Greatness
by Joni Kamiya, Hawaii Farmers Daughter, Jan 25, 2025
Let’s take a look at the definition of greatness:
The quality or state of being great (as in size, skill, achievement, or power)
As one can see, there is an emphasis on size, skill, achievement, or power. It could be all factors combined to reflect on the definition of this word.
As we all know, there is a great divide in our communities and has been for some time. Politics are dividing us and much of it comes from slogans and an effort to push it even further. This gives me great concern for the kind of future my children will have to face.
How do we are regular citizens bridge this divide when out current leaders don’t even embody greatness to begin with?
Being divided is nothing new and we must look back on history to learn how to move forward from there. Leaders who stood for change with a vision to impact greater society taught us what was needed to move forward to become a tolerant nation. Those leaders like Dr. Martin Luther King paved the way for greatness for all people and it would be wise for us to have that share a cohesive dream.
I started this blog to speak out for the divide that I saw happening here in Hawaii with agriculture. The invasive mainland activists decided to use my home state to stir the anti-GMO pot and wreck our communities and they sure did.
Thanks to invasive, well-funded mainland groups like the Center for Food Safety and now Beyond Pesticides, they spread fear and disinformation across the state about GMO technology. When their narrative was partially crumbled that small farmers did use this technology, they switched to the pesticide issue. Their fear and repeated claims convinced out legislators to punitive regulations against farms despite any actual evidence for such rules. The legislators were soaking in all the claims of illness without any question, including the claims of activist Dustin Barca, who ran into me in clouds of cigarette smoke just before the hearing.

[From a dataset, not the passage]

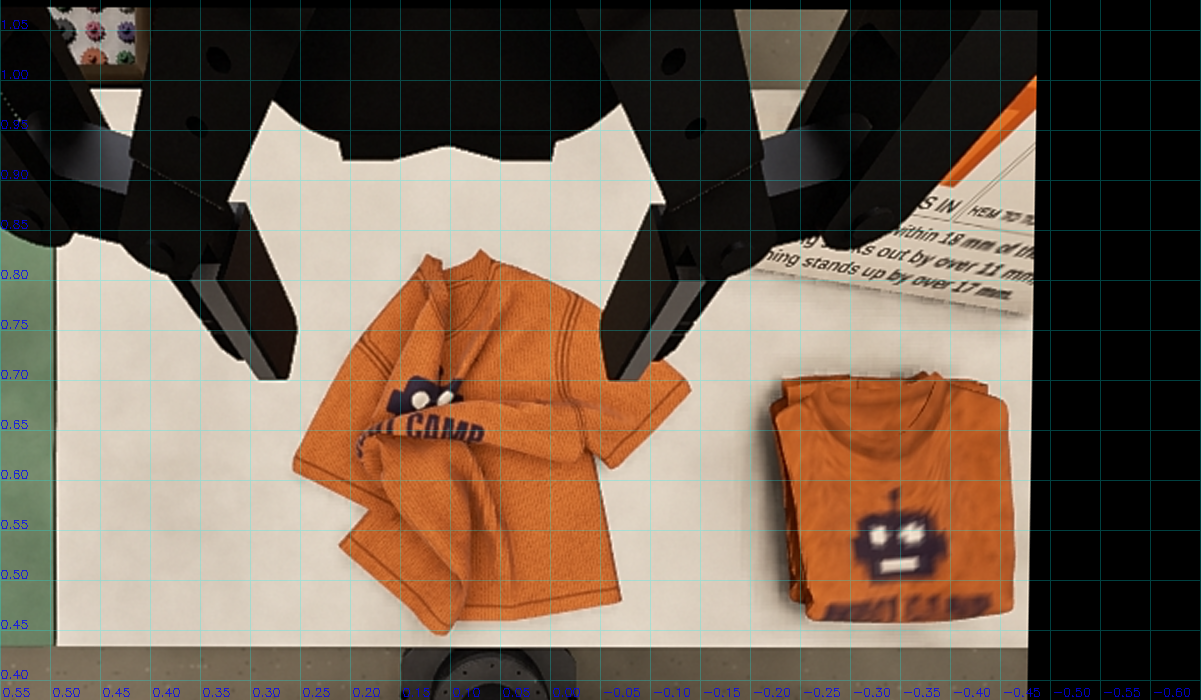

Thanks to the likes of Tulsi Gabbard and their ties to the organic industry and Russian disinformation bots, Hawaii lost its focus on the real problems we faced like little fire ants, coconut rhinoceros beetles, rapid ohia diseases, coffee berry borer, dengue fever, and now bird flu. The activists are nicely paid from outside entities to lobby at the capitol on the organic industry and not on the behalf of the local people. We have significant issues to deal with yet a small group of legislators with no substantiated evidence want to slam our shrinking farm community even further. WHO wants to farm when no one is listening to your side? It is disgusting to see them walk around Ag day smiling claiming to support farms and eating our products then legislating in the opposite direction from the vision.
Greatness of a community cannot happen when our leaders do not exemplify it themselves. Launching attacks in the name of ideology is the basis of suffering that too many of those who feed us have faced, whether it be farmers or fishermen. Our communities can become great when our leaders actual work to support us and not attack us with disinformation.
Disinformation against farmers caused my dad to be harassed and brother to be threatened with a knife. It led to a restraining order against this person.